A Scottish deed can help you get out of crippling debt that you may be unable to clear. However, only people who live in Scotland and have unsecured individual debts of at least £5,000 or joint debts of at least £10,000 can set up and use Scottish deeds. Here is some more information about Scottish trusts.
Setting Up a Trust Deed
Since Scottish trusts are legally binding arrangements, you will require the services of a licensed insolvency practitioner (IP) to set up one. Your trustee will also handle all trust deed application issues He will review your finances and work out how much you can afford to pay creditors.

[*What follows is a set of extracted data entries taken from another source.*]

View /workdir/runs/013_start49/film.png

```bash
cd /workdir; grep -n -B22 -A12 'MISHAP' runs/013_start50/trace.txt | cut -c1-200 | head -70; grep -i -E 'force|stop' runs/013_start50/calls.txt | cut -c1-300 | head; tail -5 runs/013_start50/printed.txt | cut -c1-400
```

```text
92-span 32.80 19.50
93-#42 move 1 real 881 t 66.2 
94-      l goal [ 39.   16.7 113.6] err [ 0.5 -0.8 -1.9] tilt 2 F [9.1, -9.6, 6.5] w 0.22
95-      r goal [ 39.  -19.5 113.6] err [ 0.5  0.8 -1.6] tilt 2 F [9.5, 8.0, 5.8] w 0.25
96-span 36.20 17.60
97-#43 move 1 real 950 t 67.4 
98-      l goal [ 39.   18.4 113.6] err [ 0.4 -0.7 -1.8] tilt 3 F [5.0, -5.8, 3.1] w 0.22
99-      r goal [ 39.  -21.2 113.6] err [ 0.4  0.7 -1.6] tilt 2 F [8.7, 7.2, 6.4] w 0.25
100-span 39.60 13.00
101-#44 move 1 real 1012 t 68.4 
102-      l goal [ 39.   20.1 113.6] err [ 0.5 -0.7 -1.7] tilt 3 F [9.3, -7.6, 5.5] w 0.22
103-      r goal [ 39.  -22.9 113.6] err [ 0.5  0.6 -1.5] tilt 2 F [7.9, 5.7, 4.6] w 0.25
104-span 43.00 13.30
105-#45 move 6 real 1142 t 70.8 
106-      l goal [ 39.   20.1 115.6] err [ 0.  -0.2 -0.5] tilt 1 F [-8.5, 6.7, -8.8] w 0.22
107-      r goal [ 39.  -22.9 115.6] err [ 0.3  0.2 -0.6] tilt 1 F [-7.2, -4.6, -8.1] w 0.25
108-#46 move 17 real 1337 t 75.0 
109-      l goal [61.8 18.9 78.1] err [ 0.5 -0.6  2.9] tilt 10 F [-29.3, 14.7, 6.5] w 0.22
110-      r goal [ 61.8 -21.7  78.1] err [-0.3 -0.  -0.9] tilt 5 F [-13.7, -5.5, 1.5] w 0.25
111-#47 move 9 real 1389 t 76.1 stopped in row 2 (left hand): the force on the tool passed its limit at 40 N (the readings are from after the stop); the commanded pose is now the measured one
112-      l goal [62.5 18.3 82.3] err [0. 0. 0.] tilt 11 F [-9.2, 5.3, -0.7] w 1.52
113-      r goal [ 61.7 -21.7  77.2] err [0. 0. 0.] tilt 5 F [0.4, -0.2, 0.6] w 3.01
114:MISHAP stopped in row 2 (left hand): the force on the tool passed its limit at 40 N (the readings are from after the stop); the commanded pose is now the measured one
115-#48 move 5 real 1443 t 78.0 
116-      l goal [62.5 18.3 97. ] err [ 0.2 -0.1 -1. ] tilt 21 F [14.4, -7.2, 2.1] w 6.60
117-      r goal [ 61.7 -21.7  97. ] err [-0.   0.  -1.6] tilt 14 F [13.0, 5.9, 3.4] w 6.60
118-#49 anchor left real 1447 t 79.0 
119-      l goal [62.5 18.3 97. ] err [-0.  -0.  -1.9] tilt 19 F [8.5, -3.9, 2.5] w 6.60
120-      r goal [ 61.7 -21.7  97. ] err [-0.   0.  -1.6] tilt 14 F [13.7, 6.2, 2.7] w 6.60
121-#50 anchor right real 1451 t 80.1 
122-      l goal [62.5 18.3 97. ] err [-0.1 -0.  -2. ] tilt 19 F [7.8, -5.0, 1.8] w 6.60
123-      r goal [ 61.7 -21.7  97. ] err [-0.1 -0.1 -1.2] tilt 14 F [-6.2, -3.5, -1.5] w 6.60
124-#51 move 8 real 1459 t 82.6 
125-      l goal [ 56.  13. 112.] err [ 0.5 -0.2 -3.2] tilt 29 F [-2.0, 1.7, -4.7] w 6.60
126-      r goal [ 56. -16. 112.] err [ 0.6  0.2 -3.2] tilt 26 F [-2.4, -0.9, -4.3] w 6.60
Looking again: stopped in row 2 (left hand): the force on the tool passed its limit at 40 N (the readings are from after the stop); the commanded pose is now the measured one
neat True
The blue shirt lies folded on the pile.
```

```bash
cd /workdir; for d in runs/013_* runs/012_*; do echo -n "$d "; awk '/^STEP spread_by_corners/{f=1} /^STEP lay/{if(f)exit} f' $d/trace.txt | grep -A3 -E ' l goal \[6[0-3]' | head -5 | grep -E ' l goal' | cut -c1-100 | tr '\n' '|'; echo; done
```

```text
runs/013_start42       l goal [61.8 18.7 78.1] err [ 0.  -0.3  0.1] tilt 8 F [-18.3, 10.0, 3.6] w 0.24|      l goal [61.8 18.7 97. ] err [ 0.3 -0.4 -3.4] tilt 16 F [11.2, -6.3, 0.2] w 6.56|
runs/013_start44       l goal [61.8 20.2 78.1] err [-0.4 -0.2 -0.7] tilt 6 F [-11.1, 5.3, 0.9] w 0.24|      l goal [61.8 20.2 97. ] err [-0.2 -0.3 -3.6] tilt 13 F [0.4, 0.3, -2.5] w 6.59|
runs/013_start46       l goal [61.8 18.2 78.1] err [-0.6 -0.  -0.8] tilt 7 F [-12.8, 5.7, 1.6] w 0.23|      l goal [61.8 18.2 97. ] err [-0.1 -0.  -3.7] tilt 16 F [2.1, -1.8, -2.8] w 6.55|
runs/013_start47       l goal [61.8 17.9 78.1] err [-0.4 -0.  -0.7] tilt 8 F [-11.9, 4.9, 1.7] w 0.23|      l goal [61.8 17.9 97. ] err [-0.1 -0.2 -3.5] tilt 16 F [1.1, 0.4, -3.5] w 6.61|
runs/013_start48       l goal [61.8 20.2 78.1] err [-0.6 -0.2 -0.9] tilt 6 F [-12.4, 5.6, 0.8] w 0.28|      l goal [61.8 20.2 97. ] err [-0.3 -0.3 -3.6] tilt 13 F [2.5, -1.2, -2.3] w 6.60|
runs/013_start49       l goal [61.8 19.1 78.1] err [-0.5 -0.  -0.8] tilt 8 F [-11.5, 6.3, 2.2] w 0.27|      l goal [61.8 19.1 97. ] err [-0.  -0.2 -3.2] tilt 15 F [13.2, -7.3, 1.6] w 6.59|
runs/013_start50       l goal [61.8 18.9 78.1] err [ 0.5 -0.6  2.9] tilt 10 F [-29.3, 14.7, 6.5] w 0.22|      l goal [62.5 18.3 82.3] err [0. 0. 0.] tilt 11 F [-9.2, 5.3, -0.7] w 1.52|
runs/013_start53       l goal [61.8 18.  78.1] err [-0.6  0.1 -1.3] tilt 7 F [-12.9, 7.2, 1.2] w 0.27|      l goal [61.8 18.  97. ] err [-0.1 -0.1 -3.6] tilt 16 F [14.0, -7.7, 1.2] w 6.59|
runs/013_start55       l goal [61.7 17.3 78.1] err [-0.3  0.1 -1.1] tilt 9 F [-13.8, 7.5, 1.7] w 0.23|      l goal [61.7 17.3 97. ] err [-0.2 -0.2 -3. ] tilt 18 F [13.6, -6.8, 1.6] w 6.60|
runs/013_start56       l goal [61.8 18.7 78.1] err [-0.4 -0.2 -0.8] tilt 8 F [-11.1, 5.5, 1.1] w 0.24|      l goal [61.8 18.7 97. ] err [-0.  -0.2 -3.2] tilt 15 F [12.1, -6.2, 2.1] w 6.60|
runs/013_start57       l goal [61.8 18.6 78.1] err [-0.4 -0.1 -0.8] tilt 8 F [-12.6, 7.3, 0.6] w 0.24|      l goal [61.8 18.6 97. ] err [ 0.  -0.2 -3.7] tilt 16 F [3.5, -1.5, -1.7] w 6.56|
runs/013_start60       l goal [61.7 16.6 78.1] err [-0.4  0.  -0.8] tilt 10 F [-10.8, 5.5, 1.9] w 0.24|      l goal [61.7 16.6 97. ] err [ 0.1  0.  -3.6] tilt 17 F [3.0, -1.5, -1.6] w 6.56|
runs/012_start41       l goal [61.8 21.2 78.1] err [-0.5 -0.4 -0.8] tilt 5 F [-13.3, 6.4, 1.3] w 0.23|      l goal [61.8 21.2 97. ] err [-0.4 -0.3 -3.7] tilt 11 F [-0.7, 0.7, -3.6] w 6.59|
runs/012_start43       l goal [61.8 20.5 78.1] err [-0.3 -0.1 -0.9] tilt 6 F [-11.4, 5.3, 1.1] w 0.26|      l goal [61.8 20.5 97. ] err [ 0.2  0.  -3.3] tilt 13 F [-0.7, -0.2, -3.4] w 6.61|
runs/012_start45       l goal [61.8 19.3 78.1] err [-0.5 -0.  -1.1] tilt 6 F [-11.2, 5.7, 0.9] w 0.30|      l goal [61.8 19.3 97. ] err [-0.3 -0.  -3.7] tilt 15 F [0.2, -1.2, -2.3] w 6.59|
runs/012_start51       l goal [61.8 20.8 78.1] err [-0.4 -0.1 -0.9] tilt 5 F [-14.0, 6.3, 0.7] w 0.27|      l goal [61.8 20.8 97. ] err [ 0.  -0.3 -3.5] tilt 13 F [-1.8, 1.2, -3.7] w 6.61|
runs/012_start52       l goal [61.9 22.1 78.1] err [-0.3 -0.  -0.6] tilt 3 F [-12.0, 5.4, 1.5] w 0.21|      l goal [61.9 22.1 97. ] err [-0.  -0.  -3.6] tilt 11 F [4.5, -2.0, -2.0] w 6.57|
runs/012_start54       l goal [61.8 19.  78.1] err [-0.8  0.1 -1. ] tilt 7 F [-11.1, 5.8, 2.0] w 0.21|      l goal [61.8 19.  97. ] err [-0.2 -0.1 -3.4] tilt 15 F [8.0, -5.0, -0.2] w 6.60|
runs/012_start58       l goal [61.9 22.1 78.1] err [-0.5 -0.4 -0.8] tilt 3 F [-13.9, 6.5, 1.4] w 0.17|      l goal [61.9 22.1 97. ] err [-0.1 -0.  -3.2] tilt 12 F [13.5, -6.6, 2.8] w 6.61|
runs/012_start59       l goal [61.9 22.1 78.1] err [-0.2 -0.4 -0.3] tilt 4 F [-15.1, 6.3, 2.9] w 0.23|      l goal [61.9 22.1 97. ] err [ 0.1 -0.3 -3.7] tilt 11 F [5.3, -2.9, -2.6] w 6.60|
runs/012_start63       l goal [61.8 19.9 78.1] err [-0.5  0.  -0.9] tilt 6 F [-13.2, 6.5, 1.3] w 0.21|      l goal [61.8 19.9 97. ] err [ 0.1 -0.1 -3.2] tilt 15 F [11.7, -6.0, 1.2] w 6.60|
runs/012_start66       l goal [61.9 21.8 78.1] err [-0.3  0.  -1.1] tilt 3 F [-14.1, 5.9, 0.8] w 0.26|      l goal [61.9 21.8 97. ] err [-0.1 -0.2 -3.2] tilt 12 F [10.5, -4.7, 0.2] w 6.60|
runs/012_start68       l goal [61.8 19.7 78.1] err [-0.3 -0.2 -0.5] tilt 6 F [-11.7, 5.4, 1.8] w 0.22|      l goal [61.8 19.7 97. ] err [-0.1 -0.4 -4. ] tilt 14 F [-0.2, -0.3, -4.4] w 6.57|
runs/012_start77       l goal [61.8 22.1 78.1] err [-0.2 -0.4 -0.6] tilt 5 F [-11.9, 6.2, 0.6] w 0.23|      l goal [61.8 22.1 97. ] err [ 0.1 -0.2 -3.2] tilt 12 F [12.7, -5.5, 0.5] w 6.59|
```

He/she will consolidate all outstanding debts into a single monthly payment regardless of the number of creditors. Your creditor will send the proposal that he/she has prepared to your creditors. They have five weeks to raise objections. If creditors who hold more than a third of your debt object to the submitted proposal, your IP/trustee will have to go back to the drawing board and come up with a new proposal. On the other hand, if less than a third of your creditors raise objections, the Scottish deed proposal will become valid and legally binding to you and your creditors.
Trust Deeds and Assets
Before setting up a deed, you should have a good grasp of its effect on your assets. It is wise to seek Scottish trust help from a professional. In general, Scottish deeds affect asset classes in different ways. To start with, an unprotected deed does not affect the status of any property that you may own such as a house. You do not have to include your home as part of a Scottish deed arrangement. The problem with an unprotected trust deed is your creditors could seek to use equity tied to your property to clear their debts. They could even go to court to petition for your sequestration.
On the other hand, you will have to transfer your property to your trustee and it will become part of your deed. The good news is a protected deed gives you plenty of breathing space to pay off creditors. For example, they cannot get in touch with you directly to demand their money; they will have to go through your trustee.
If you own a property jointly with another person/people, your trustee or creditors cannot demand for its inclusion in a deed. In such a situation, your IP and creditors must seek the consent of the other party. The same is true if you live with your parents or live in a rented house.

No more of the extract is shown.